GW is fine-tuning its sustainability goals as part of a continuing effort to make the urban school more eco-friendly, University President Steven Knapp announced Friday.
The new targets, dubbed the “ecosystem plan,” include recycling half of total waste produced by 2017, reducing light pollution in construction projects and purchasing more food from local sources. These goals will become the tenets of a formal plan, set to be released this summer.
Overall, the new guidelines, which Knapp hopes will serve as a template for other colleges in the District, also zone in on animal habitats and paper waste.
“We want to become the chief model of urban sustainability in a city that itself aspires to be a green city,” Knapp said at the University’s annual Earth Day Fair. “It’s not a question about just being kind to the environment, it’s a question about human survival on this planet, at least with the kind of life that all of you want to enjoy and want your fellow human beings to enjoy.”
The Office of Sustainability plans to review GW’s waste program and revamp specific components in the new plan, including a greater focus on composting, Sophie Waskow, GW’s sustainability project facilitator, said prior to Knapp’s announcement.
“Zero-waste is something you can’t do overnight, so the sort of more immediate goal is the 50 percent recycling rate.

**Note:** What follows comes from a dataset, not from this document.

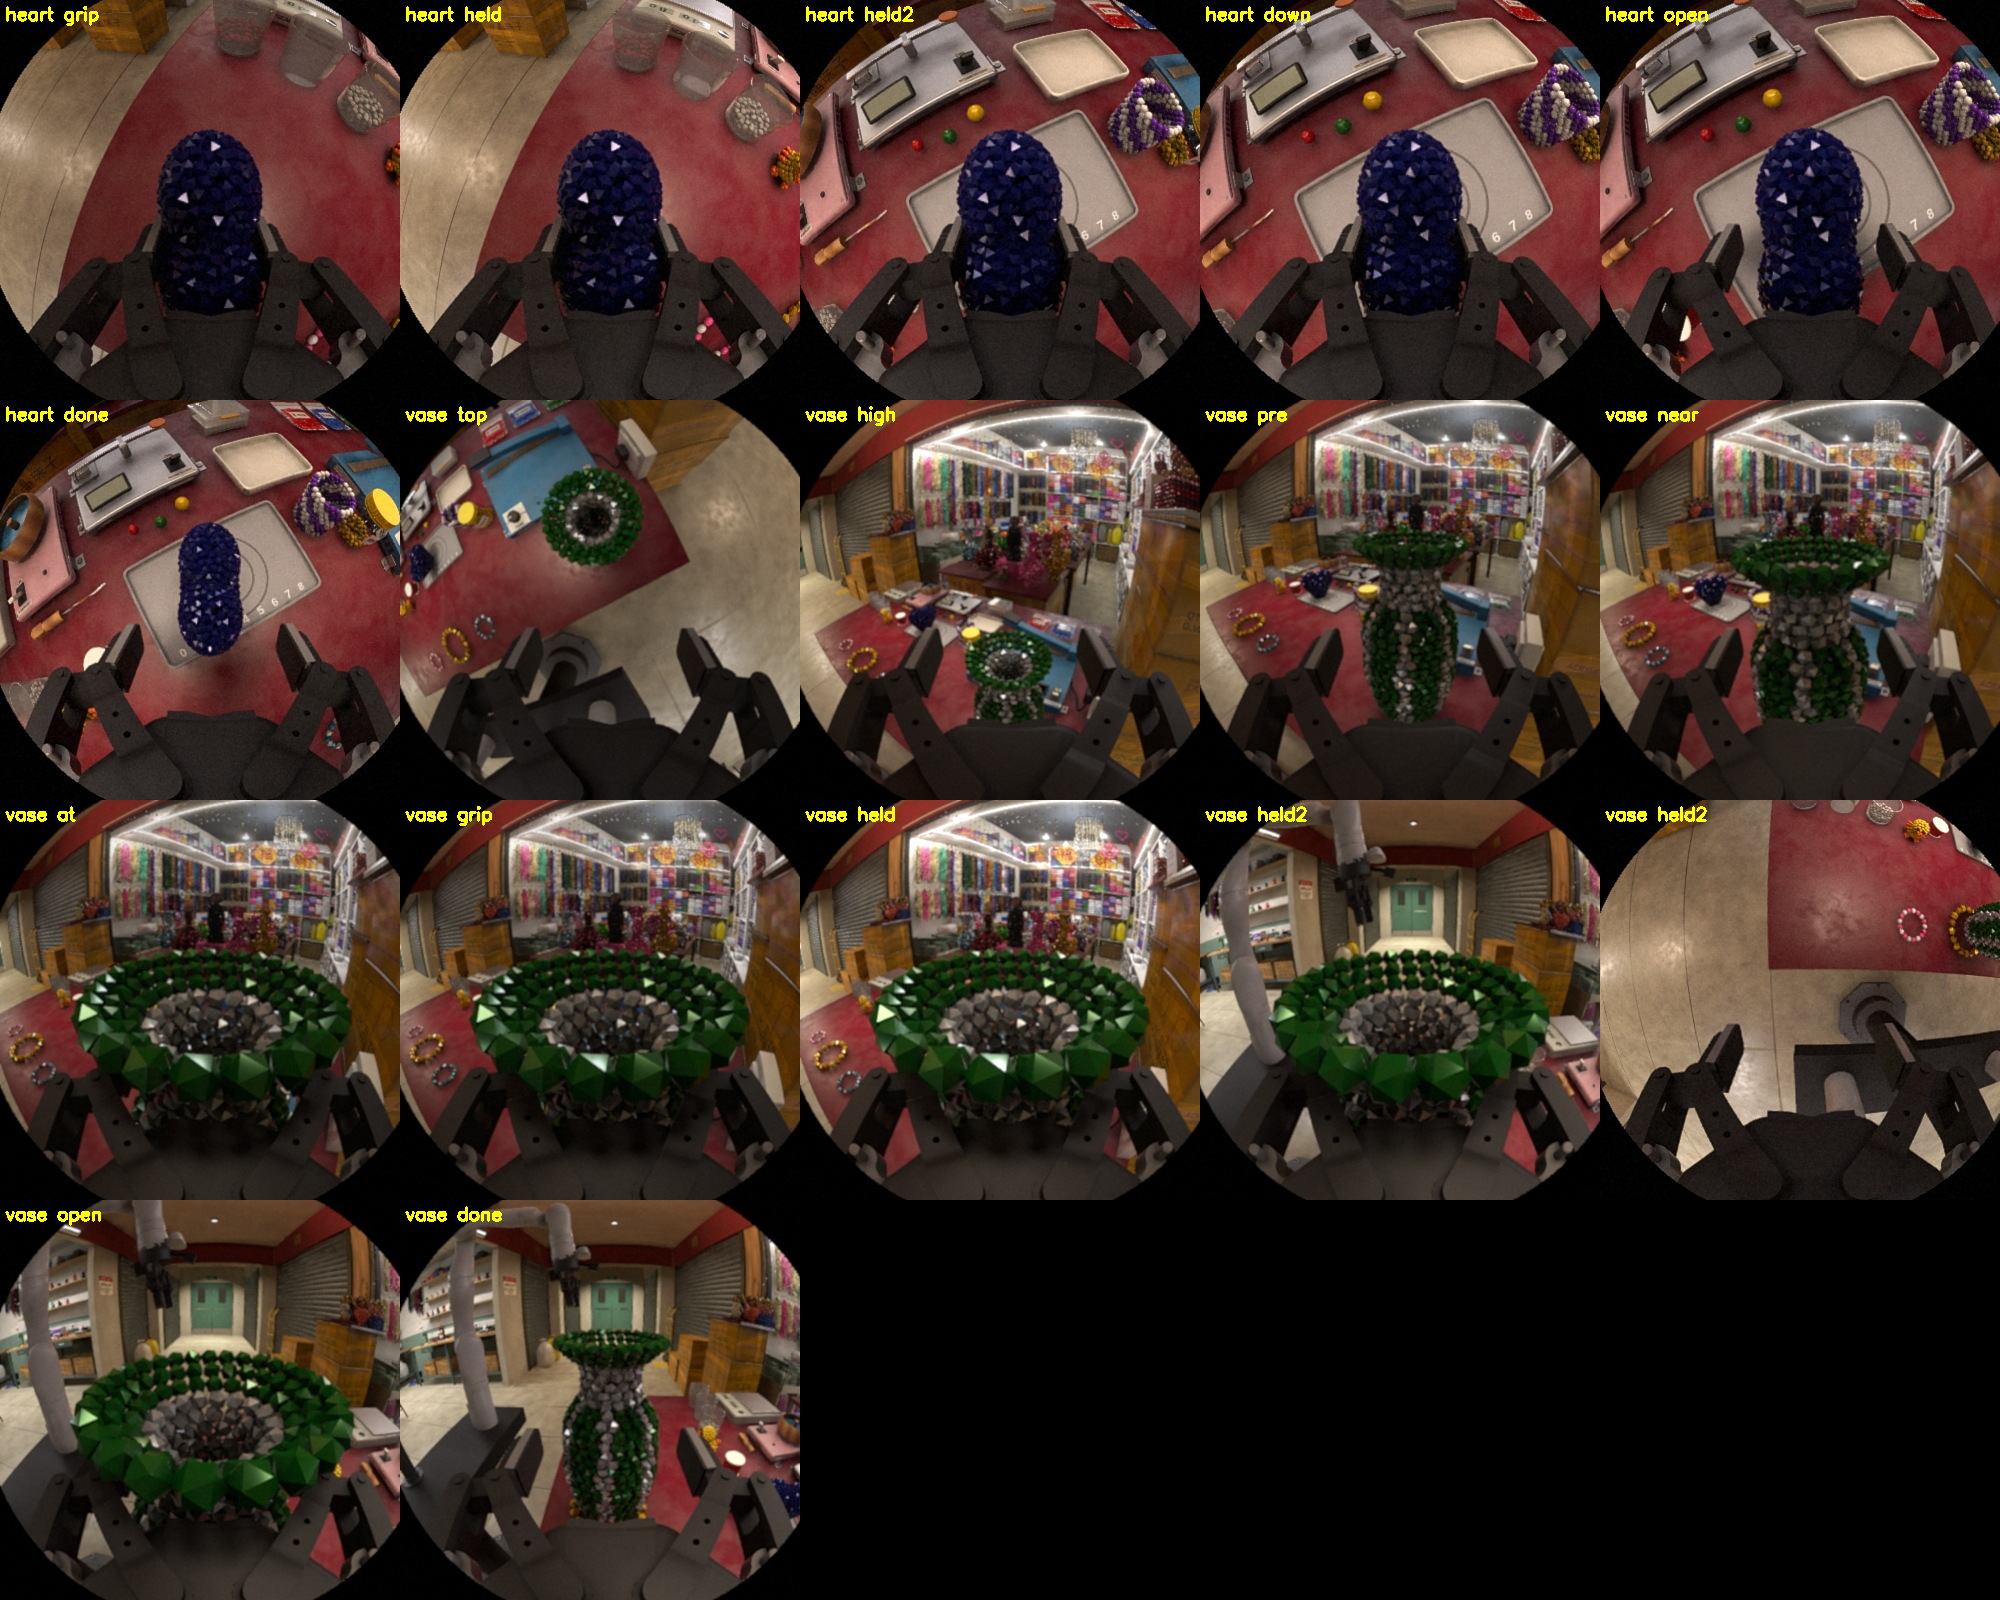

It was very important for us to set those longer term vision goals, as well as things that we can really implement and work on right now,” Waskow said.
The University will also plant more native trees on G Street between 20th and 21st streets to encourage biodiversity and release hundreds of ladybugs and praying mantises, which feed on insects like mosquitoes.
The ecosystem plan is the third step in implementing the American College and University Presidents’ Climate Commitment, which Knapp signed at GW’s first official Earth Day celebration in 2008. The institution was the first college in the District to sign.
Knapp also signed a commitment in February with eight other presidents from area colleges to promote sustainability in tandem with Mayor Vincent Gray.
The University’s 2010 Climate Action Plan, which aims to achieve carbon neutrality, and its 2011 GWater Plan, which focuses on water conservation on campus, were the first two steps in GW’s sustainability strategy.
“The whole purpose is to figure out how we create a healthy ecosystem with this built environment that we have here on campus and in the way that we reach other ecosystems,” Meghan Chapple-Brown, director of GW’s Office of Sustainability, said.
The University will also try to better connect the GW community to local ecosystems by hosting outings and service-learning projects in areas like Rock Creek Park and the Potomac River.
Students, faculty and staff are “not signing up for a less sustainable lifestyle because they are in a city, but in fact, they’re signing up for a more sustainable lifestyle because of the resources that we have in a city to use things more efficiently,” Chapple-Brown said. Green initiatives also come with financial perks, helping to cut back water and electricity consumption, Knapp said.
“We’re actually expecting to have net savings in energy that will translate into part of the [Innovation Task Force] funds we can invest in our academic programs, which I think is very exciting,” Knapp said in an interview Friday.
The task force, launched in 2009, identifies areas where the University can increase cost efficiency and funnels the savings into academics.
Waskow declined to give the costs associated with implementing the ecosystem plan, citing ongoing expenses as policies are rolled out.
Sustainability has been a priority for Knapp since his arrival at the University in 2007, when he founded the Office of Sustainability.
GW was among hundreds of other colleges nationwide lauded for their sustainability in a report released last week by the Princeton Review and the U.S. Green Building Council. The nod pointed especially to GW’s academic offerings, including its launch of a sustainability minor for next fall.